M. TECUMSEH SHERMAN was born in Lancaster, Fairfield county, Ohio, on the 8th day of February, 1820, and was but nine years of age when his father died, leaving eleven children to the care of the mother. For six years previous to his death he held the position of Judge of the Superior Court of Ohio. After Mr. Sherman's death his friend, the Hon. Thomas Ewing, proposed to adopt Tecumseh, and as the mother wisely looked more to the child's interest than her own feelings, he was at once given up and placed by his adopted father at school and kept there until he was sixteen, when he was sent to West Point. Four years later he graduated in the class of 1840, and stood sixth in the examination. He at once entered into the regular service, and was ordered to Florida with the rank of Second Lieutenant of the Third Artillery. At the end of the year he was made First Lieutenant and stationed at Fort Moultrie, South Carolina. In 1846 he was sent to California, and during the Mexican War was promoted to the rank of captain.

In 1850 he married the eldest daughter of Mr. Ewing, between whom and himself there had been a strong attachment since his childhood. Wearying of a profession that in time of peace consisted of a monotonous round of mechanical duties, he resigned his commission and was made president of a banking house in San Francisco, where he remained several years. In 1860 he was offered the Presidency of the Louisiana State Military Academy, where he remained until the gathering of the war clouds black with their pent up volumes of wrath, warned him that the storm was near, when he resigned his position, only three months before the attack upon Fort Sumter. In his letter to the Board of Supervisors, he says: "I beg you to take immediate steps to relieve me the moment this State resolves to secede; for on no earthly account will I do any act, or think any thought hostile to, or in

defiance of, the old government of the United States." His resignation was accepted and he went to St. Louis to make preparations to enter into the combat the notes of which were already sounding far and near through the land.

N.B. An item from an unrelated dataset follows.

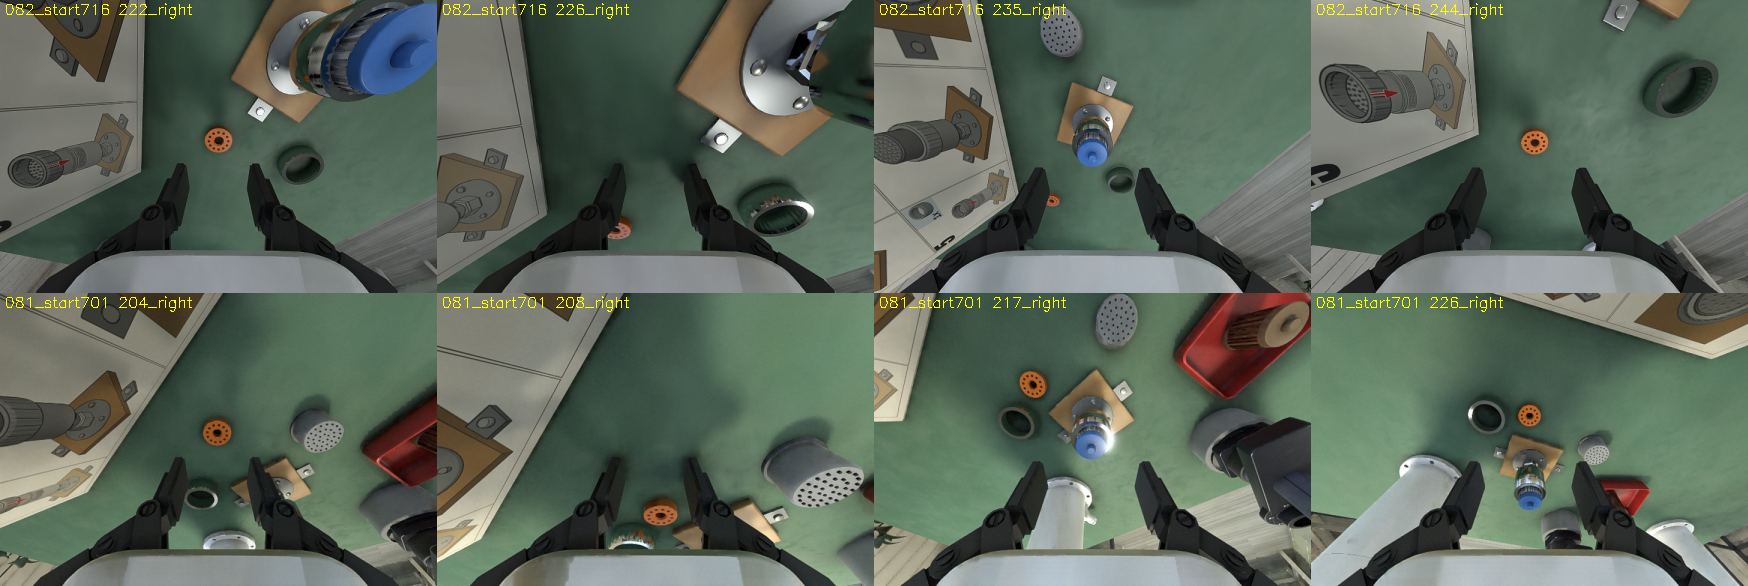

The history of General Sherman for the next four years is the history of our country's struggle to maintain and defend the constitution. His success is the old, old story of the triumph of those who loved better than life the principles on which our government was founded-who were ready to give life and more, if more was theirs to give, for the triumph of right. His brother officers and those who were his superiors in command speak of him in unmeasured terms of admiration; and when a division of the army was placed in his charge, when he came to be only second in command in all our army, his skill, courage and lion-hearted bravery saved our troops from destruction and our cause from disaster. O, noblest of the noble men who rallied under our banner, who with heart breaking under wrong and injustice, under the calumny and misinterpretation which it met, had yet the inward strength that was born of patriotism in that dark hour, to forget self, to bear the pain until such time as your country should vindicate your honor!

Of his conduct at the bloody battle of Pittsburg Landing his historian says: "Through all that fearful Sabbath day he seemed omnipotent, and to bear a charmed life. Horse after horse sunk under him, and though struck several times, he was not wounded so as to give up the command, and from the first to the last, where the fight was fiercest and the leaden hail fell thick around him, he blazed like a meteor here and there over the field. His intrepidity saved Rosecrans at Stone River, and Thomas at Chickamauga, and Grant at Shiloh. Of this last battle Rosseau says: No living man could surpass him;" and just a few days before his death the lamented Nelson said: "For eight hours the fate of the army on the field of Shiloh depended on the life of one man-if Sherman had fallen the army would have been captured or destroyed;" and Halleck comes up and generously declares in his dispatches: "He was a strong man in the high places of the field, and hope shone in him as a pillar of fire when it had gone out in all other men." It is useless to write what the world already knows so well; but it is pleasant to linger over these grand deeds and to

think from what source came the inspiration under which they were enacted.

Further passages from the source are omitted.